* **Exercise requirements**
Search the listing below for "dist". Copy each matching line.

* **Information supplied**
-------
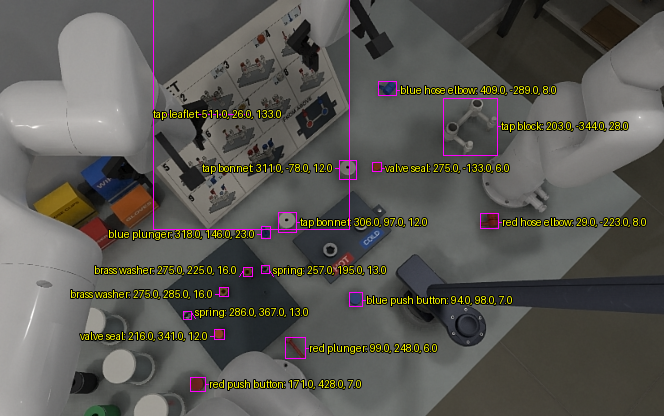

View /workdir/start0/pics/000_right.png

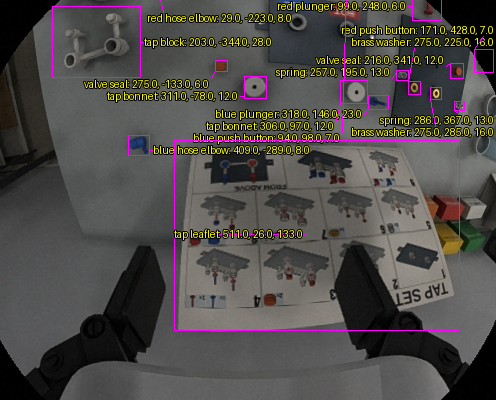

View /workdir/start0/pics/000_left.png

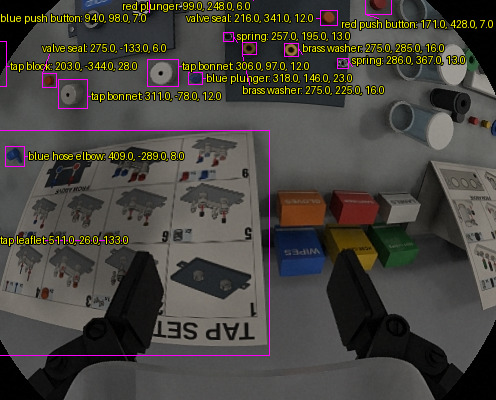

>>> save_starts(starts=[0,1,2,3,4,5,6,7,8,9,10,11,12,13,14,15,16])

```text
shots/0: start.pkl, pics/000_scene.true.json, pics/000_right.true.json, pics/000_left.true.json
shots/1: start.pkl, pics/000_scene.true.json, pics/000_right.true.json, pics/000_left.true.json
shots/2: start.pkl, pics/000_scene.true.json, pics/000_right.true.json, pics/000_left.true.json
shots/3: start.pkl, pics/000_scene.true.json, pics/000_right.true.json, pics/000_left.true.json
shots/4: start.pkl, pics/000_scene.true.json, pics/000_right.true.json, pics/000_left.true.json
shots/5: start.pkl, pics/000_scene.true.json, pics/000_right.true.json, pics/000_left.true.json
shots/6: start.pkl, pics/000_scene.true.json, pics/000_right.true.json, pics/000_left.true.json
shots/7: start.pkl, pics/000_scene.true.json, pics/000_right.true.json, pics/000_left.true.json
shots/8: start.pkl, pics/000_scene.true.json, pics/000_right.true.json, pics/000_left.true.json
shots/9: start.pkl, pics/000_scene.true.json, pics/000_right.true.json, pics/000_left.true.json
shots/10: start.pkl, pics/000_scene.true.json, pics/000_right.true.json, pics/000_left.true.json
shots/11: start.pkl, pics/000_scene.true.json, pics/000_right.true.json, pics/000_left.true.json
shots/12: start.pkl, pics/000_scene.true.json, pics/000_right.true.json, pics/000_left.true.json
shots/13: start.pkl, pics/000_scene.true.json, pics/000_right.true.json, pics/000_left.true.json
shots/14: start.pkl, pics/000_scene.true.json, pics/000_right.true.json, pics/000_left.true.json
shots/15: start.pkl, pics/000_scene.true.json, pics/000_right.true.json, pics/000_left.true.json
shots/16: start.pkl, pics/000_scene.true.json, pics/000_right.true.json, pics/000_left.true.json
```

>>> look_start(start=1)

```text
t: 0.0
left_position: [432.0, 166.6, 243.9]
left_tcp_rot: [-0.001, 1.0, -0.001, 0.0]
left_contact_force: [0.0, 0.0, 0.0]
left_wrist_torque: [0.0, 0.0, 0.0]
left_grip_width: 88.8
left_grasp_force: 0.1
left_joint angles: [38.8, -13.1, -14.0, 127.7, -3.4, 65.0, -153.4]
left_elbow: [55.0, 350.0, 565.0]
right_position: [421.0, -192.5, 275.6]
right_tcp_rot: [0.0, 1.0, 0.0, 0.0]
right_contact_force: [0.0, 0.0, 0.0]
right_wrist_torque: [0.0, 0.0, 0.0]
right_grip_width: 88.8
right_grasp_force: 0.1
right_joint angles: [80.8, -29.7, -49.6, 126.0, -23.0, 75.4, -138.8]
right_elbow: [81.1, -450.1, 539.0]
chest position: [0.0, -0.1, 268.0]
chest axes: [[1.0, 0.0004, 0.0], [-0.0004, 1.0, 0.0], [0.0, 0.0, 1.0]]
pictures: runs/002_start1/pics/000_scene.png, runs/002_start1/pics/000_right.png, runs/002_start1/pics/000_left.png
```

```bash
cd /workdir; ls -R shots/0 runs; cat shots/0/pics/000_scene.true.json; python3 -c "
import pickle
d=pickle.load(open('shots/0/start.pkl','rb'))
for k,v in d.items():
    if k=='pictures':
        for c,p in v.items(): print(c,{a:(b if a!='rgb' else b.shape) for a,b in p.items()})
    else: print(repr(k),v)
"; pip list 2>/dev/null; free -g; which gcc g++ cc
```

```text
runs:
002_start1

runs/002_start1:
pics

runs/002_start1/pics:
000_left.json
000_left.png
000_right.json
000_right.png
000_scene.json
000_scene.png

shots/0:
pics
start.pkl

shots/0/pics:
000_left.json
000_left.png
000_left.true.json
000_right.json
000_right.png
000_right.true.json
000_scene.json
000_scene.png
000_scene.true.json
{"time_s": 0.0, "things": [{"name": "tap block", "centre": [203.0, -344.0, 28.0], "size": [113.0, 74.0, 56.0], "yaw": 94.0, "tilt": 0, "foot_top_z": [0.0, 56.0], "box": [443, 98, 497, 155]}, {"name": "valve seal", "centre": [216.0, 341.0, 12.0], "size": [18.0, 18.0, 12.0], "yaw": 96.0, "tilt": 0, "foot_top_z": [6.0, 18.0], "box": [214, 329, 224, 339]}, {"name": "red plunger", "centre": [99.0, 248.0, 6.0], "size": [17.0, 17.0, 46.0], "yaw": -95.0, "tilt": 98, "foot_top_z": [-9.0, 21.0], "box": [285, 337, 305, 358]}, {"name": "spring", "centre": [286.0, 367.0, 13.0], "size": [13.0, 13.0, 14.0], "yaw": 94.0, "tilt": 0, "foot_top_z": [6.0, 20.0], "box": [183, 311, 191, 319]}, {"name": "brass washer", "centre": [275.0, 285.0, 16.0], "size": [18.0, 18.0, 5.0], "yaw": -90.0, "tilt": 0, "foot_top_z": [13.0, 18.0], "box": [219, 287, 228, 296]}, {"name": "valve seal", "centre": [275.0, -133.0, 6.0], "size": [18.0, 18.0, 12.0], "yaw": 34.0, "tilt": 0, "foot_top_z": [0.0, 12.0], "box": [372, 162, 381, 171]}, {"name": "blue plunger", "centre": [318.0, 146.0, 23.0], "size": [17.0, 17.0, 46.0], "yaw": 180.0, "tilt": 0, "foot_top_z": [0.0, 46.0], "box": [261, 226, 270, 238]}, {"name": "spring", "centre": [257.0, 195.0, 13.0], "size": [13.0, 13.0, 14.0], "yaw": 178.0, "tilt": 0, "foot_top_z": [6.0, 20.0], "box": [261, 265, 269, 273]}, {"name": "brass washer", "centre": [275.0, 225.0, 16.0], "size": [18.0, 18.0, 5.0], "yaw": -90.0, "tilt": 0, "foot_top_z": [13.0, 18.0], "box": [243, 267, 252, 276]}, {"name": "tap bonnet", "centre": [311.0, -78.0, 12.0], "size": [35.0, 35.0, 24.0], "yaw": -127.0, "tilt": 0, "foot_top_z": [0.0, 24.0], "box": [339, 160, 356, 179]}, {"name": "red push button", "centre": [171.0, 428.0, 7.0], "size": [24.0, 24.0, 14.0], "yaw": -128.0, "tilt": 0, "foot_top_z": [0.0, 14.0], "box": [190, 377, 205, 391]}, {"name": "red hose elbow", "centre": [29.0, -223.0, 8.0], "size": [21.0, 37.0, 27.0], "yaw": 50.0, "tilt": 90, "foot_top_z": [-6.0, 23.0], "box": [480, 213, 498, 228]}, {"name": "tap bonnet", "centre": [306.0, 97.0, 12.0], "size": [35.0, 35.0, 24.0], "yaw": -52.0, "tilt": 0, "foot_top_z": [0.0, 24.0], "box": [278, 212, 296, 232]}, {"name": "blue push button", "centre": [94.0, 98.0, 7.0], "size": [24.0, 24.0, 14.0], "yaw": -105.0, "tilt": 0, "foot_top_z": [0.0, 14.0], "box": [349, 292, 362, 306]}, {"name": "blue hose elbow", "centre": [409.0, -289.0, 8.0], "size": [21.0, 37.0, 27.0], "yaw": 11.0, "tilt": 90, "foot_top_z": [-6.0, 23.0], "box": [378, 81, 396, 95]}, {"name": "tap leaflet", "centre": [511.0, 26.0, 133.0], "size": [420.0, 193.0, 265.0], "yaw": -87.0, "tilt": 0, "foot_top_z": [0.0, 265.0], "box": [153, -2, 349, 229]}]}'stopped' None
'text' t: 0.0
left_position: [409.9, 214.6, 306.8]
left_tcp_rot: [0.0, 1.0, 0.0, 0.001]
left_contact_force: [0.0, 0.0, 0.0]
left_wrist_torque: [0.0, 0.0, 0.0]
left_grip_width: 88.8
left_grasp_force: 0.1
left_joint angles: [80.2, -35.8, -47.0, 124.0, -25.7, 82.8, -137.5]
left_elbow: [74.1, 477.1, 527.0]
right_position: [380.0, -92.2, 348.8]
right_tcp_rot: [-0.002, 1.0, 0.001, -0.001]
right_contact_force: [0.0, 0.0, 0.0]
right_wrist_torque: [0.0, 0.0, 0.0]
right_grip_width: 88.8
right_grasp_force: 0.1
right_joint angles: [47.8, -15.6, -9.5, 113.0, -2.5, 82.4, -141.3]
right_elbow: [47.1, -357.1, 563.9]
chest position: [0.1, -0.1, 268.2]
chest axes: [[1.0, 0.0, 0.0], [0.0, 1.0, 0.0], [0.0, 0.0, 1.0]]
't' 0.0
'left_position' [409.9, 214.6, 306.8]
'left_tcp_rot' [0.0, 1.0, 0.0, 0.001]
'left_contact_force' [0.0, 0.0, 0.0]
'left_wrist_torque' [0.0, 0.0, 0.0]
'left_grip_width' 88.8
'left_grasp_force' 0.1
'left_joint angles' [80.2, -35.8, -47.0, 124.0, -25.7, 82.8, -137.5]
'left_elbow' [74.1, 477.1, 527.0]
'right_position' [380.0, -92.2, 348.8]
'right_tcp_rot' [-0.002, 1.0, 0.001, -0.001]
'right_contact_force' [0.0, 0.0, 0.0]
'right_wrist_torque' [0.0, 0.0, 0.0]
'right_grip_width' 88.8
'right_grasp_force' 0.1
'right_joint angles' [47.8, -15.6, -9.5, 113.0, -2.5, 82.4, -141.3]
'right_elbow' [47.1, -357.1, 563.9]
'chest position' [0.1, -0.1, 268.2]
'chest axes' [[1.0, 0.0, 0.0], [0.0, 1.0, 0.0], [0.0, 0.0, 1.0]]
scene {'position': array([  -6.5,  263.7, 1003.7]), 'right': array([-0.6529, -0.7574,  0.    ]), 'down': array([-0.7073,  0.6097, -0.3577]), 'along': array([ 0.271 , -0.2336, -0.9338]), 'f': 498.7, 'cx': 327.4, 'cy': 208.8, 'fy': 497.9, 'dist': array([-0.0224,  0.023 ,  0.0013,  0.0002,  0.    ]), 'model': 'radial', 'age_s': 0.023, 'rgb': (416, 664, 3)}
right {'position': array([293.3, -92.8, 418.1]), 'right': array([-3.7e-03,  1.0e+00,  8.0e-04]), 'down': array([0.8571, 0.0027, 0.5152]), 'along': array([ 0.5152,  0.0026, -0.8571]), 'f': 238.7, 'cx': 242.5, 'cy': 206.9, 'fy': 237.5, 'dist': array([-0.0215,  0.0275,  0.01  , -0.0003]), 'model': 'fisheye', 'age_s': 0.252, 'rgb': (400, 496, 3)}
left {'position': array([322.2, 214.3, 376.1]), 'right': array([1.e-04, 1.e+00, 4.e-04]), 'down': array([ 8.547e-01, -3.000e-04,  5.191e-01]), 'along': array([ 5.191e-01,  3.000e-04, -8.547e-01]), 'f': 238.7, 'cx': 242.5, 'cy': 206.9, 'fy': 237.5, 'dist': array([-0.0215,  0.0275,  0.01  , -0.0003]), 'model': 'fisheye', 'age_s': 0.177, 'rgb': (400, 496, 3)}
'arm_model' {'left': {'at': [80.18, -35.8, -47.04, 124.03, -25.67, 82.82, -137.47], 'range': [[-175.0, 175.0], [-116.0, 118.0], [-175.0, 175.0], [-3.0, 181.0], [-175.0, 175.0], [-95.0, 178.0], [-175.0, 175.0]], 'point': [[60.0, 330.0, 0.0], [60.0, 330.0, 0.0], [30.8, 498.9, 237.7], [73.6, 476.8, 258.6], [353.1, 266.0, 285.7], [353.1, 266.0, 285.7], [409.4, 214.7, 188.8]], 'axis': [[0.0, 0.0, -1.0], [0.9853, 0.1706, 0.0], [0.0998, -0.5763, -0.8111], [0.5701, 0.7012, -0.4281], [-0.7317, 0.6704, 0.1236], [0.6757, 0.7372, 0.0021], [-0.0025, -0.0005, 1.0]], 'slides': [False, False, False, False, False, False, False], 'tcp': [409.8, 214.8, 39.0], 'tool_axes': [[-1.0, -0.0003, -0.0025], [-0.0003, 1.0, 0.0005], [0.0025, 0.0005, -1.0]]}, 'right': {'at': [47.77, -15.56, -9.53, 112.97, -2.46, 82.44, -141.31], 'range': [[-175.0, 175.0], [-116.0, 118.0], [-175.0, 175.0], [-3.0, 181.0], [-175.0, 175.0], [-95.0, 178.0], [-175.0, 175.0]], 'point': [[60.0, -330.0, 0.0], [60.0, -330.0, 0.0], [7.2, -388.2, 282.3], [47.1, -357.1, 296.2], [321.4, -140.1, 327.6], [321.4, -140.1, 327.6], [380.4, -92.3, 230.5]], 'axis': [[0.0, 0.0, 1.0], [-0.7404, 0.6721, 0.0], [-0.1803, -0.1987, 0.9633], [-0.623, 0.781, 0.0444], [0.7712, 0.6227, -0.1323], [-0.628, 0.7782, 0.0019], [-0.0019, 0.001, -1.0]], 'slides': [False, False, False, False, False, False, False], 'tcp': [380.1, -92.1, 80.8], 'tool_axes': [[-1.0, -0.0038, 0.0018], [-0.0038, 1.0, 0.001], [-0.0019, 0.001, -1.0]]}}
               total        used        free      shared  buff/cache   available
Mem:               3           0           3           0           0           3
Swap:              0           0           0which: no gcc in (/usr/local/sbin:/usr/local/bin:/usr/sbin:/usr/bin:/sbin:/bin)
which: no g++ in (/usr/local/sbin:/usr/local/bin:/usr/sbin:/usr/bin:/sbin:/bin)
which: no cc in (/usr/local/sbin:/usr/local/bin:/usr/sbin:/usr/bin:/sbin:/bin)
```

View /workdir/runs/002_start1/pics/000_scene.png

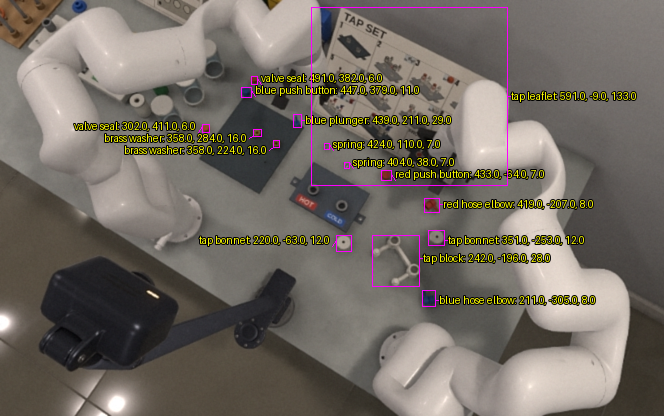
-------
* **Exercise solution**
scene {'position': array([  -6.5,  263.7, 1003.7]), 'right': array([-0.6529, -0.7574,  0.    ]), 'down': array([-0.7073,  0.6097, -0.3577]), 'along': array([ 0.271 , -0.2336, -0.9338]), 'f': 498.7, 'cx': 327.4, 'cy': 208.8, 'fy': 497.9, 'dist': array([-0.0224,  0.023 ,  0.0013,  0.0002,  0.    ]), 'model': 'radial', 'age_s': 0.023, 'rgb': (416, 664, 3)}
right {'position': array([293.3, -92.8, 418.1]), 'right': array([-3.7e-03,  1.0e+00,  8.0e-04]), 'down': array([0.8571, 0.0027, 0.5152]), 'along': array([ 0.5152,  0.0026, -0.8571]), 'f': 238.7, 'cx': 242.5, 'cy': 206.9, 'fy': 237.5, 'dist': array([-0.0215,  0.0275,  0.01  , -0.0003]), 'model': 'fisheye', 'age_s': 0.252, 'rgb': (400, 496, 3)}
left {'position': array([322.2, 214.3, 376.1]), 'right': array([1.e-04, 1.e+00, 4.e-04]), 'down': array([ 8.547e-01, -3.000e-04,  5.191e-01]), 'along': array([ 5.191e-01,  3.000e-04, -8.547e-01]), 'f': 238.7, 'cx': 242.5, 'cy': 206.9, 'fy': 237.5, 'dist': array([-0.0215,  0.0275,  0.01  , -0.0003]), 'model': 'fisheye', 'age_s': 0.177, 'rgb': (400, 496, 3)}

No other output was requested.